Zapping Deadly Bacteria Using Space Technology

Technology developed with ESA funding and drawing on long-running research aboard the International Space Station (ISS) is opening up a new way to keep hospital patients safe from infections. Using plasma – superheated, electrically-charged gas – Max Planck Institute for Extraterrestrial Physics director, Gregor Morfill, is developing ways to kill bacteria and viruses that can cause infections in hospitals.

“What we have with plasma is the possibility to supplement our own immune system,” says Dr Morfill.

The research began on the ISS, where Dr Morfill’s ESA-funded physics experiments have been running since 2001. The first was ‘Plasmakristall Experiment Nefedov’ in cooperation with Russian partners. Later, the PK-3 Plus and PK-4 experiments flew in 2006 as part of ESA’s Astrolab mission.

“It’s the longest-running space experiment in the history of human spaceflight,” notes Dr Morfill. More than two dozen astronauts and cosmonauts have operated the equipment aboard the ISS.

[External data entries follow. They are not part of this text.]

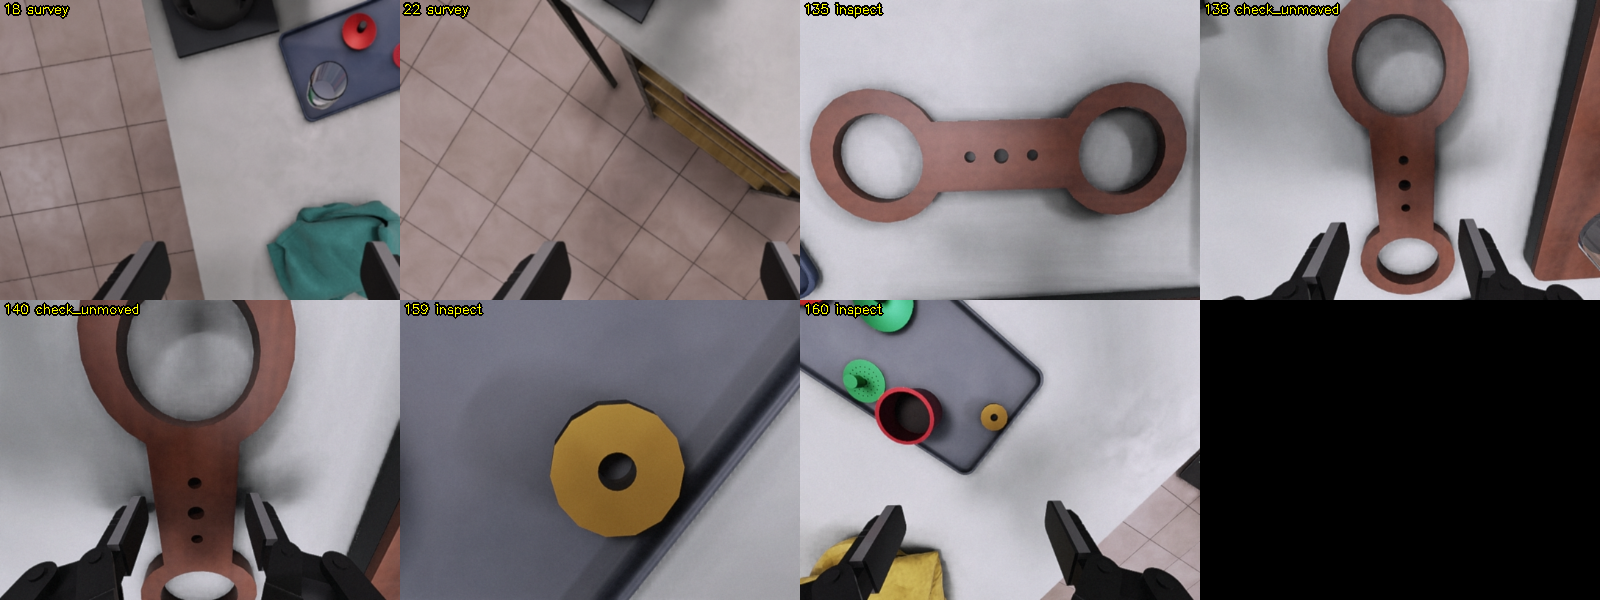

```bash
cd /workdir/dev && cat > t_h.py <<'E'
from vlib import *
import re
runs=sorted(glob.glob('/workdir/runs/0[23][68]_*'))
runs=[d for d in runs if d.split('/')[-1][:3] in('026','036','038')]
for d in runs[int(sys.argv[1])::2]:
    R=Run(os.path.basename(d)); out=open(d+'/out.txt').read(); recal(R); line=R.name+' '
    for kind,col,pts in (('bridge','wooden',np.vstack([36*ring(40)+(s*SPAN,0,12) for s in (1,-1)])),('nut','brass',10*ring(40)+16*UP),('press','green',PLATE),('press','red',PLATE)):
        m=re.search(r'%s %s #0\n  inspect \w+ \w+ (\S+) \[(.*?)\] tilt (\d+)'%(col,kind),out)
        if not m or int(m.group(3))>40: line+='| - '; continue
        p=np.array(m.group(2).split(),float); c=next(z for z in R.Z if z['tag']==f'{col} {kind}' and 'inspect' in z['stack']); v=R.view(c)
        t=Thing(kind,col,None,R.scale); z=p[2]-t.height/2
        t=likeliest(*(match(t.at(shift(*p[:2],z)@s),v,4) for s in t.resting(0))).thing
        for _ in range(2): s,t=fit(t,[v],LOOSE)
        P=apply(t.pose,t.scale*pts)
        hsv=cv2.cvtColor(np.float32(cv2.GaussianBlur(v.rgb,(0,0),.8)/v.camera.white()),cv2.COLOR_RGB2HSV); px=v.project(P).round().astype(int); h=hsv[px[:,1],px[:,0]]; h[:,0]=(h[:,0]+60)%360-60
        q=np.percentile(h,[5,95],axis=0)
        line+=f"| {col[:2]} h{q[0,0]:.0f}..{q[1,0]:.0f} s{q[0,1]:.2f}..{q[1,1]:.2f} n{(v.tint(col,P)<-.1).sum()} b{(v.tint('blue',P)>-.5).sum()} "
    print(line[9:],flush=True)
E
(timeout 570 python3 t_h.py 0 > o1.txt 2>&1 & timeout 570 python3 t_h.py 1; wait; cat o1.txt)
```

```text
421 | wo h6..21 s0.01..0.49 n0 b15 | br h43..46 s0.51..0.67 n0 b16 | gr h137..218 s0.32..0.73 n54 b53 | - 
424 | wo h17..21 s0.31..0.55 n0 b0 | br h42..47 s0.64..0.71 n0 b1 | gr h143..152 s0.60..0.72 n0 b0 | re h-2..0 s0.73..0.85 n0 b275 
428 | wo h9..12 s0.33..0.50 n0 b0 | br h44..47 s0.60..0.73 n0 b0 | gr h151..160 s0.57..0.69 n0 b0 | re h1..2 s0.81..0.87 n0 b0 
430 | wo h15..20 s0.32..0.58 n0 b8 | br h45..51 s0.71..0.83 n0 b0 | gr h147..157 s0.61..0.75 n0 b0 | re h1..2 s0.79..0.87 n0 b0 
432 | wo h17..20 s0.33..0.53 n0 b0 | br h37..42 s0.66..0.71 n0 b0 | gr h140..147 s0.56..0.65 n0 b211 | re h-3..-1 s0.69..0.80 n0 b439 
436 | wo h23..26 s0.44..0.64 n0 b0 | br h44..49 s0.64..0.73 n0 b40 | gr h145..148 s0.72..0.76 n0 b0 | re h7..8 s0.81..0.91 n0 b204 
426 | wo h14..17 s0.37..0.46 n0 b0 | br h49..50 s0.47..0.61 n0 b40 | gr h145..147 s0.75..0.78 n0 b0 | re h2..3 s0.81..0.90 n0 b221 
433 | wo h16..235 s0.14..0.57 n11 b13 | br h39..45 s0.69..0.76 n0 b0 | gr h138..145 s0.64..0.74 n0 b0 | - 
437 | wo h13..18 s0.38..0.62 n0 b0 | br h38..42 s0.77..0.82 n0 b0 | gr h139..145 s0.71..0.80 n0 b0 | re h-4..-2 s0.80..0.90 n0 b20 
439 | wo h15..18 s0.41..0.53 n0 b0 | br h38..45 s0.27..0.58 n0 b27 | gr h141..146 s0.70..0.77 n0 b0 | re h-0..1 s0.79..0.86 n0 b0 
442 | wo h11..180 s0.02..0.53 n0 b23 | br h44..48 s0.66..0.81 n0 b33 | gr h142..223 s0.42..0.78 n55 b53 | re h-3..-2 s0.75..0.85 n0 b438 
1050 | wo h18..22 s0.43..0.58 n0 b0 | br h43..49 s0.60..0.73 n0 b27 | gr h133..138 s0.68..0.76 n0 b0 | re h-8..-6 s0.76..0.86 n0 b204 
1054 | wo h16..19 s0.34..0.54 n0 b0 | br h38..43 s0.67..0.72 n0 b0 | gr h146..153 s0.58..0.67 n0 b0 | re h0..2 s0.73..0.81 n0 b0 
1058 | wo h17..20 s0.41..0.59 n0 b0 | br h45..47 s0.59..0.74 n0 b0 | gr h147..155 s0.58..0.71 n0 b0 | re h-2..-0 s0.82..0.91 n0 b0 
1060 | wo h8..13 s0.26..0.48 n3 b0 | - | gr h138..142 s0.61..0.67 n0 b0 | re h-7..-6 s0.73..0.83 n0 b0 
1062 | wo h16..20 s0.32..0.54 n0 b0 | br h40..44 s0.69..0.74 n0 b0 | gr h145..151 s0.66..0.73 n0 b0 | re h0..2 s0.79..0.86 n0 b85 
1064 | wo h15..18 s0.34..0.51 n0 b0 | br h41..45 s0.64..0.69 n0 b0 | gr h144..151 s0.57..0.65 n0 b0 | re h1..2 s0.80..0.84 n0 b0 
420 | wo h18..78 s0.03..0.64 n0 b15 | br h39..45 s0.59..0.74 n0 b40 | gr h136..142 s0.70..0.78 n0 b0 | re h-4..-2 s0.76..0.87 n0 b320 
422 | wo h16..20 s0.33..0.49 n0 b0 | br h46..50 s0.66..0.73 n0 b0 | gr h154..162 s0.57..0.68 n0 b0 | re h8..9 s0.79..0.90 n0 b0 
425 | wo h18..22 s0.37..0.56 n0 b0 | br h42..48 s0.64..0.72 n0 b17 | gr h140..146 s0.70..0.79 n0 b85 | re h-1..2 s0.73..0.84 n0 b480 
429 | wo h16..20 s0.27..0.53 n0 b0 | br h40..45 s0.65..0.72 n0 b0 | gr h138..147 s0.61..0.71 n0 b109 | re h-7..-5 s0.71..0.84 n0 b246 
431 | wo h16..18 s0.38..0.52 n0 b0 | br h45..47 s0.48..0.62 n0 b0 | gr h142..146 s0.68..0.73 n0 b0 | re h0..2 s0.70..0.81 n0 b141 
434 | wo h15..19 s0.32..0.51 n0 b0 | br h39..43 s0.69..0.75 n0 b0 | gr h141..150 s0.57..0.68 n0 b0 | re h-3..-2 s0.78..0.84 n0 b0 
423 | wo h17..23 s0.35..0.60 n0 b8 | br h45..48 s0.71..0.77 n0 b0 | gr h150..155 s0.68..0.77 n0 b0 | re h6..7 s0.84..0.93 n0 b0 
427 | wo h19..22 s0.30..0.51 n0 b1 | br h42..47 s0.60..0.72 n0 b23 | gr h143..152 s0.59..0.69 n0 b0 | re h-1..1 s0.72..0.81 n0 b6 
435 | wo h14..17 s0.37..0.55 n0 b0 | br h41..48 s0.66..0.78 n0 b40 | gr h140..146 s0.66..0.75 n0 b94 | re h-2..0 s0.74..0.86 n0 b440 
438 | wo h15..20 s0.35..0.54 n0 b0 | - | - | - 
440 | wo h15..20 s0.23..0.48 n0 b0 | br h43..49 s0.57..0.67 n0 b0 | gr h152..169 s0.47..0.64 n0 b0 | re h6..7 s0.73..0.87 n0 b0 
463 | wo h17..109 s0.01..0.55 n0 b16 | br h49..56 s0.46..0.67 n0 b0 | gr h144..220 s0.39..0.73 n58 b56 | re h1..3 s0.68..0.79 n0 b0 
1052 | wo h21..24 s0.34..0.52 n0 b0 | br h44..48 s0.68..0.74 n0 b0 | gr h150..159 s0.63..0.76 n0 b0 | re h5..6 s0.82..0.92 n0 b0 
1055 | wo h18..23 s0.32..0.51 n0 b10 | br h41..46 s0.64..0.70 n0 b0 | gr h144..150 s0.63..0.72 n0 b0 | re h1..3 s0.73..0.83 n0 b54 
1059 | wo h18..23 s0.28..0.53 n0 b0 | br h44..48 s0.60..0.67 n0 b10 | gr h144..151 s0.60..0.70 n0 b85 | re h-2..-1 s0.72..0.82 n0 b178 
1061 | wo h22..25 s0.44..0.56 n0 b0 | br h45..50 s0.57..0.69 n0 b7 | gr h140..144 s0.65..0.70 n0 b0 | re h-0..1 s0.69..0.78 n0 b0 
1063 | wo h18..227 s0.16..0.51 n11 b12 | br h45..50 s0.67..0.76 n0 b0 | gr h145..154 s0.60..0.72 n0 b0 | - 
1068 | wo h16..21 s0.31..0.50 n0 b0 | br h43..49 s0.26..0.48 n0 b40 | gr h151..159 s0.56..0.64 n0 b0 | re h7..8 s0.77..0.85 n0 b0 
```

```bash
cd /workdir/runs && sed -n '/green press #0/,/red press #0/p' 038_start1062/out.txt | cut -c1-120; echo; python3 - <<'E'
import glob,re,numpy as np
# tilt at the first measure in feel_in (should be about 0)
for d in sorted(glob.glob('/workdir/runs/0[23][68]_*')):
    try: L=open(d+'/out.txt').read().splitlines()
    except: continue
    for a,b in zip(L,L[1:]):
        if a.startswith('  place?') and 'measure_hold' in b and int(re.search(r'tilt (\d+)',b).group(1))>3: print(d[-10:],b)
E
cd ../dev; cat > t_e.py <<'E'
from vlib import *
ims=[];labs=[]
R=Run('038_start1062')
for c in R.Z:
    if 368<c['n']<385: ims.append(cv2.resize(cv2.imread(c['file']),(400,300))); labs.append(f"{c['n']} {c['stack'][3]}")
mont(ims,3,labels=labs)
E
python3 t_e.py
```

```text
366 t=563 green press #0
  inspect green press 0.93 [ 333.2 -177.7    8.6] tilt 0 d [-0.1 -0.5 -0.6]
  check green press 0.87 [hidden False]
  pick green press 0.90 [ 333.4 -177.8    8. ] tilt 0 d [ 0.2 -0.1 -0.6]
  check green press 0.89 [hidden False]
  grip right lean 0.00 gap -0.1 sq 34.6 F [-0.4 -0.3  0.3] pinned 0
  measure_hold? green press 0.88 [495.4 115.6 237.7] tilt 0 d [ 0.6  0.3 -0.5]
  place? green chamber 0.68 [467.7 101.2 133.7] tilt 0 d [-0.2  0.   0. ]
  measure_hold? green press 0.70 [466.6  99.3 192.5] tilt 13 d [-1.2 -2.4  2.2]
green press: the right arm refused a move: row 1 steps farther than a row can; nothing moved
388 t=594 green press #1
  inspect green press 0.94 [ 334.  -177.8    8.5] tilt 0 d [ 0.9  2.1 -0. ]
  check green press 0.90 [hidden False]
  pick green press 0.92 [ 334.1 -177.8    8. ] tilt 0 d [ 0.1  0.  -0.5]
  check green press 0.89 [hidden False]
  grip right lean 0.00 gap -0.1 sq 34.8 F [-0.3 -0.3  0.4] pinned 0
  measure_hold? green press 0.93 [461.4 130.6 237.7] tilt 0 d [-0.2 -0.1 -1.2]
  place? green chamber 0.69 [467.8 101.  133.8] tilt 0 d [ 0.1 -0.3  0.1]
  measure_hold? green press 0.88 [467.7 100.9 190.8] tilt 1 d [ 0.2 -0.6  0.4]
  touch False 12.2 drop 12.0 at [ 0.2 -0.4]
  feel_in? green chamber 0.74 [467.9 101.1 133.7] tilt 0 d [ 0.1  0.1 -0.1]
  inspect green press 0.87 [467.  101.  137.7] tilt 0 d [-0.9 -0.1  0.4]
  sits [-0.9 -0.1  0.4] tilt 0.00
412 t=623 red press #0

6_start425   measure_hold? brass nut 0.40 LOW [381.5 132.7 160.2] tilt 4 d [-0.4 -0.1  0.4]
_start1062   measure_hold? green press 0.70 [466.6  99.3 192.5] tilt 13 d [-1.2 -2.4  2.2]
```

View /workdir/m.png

The work in space led to the realisation that plasma might have very practical terrestrial applications – and Dr Morfill turned to ESA's Technology Transfer Programme to make it a reality. Plasma dispensers can tackle a serious problem; in recent years, health experts have seen a dramatic rise in super-strains of bacteria that can survive the strongest antibiotics in medicine’s arsenal. One, the multiple drug-resistant Staphylococcus aureus – perhaps better known as MRSA – kills 37,000 people each year in the EU alone. It affects more than 150,000 patients, resulting in extra in-hospital costs of €380 million for EU healthcare systems.

With help from ESA, Dr Morfill’s team is now focusing on developing a system for hospitals, but cold plasma technology might one day also make it into our homes. Plasma could be used to disinfect toothbrushes and razors instead of UV light, which only sanitises the surfaces it shines on. Plasma-charged gas would clean in hidden cracks and crevices, too.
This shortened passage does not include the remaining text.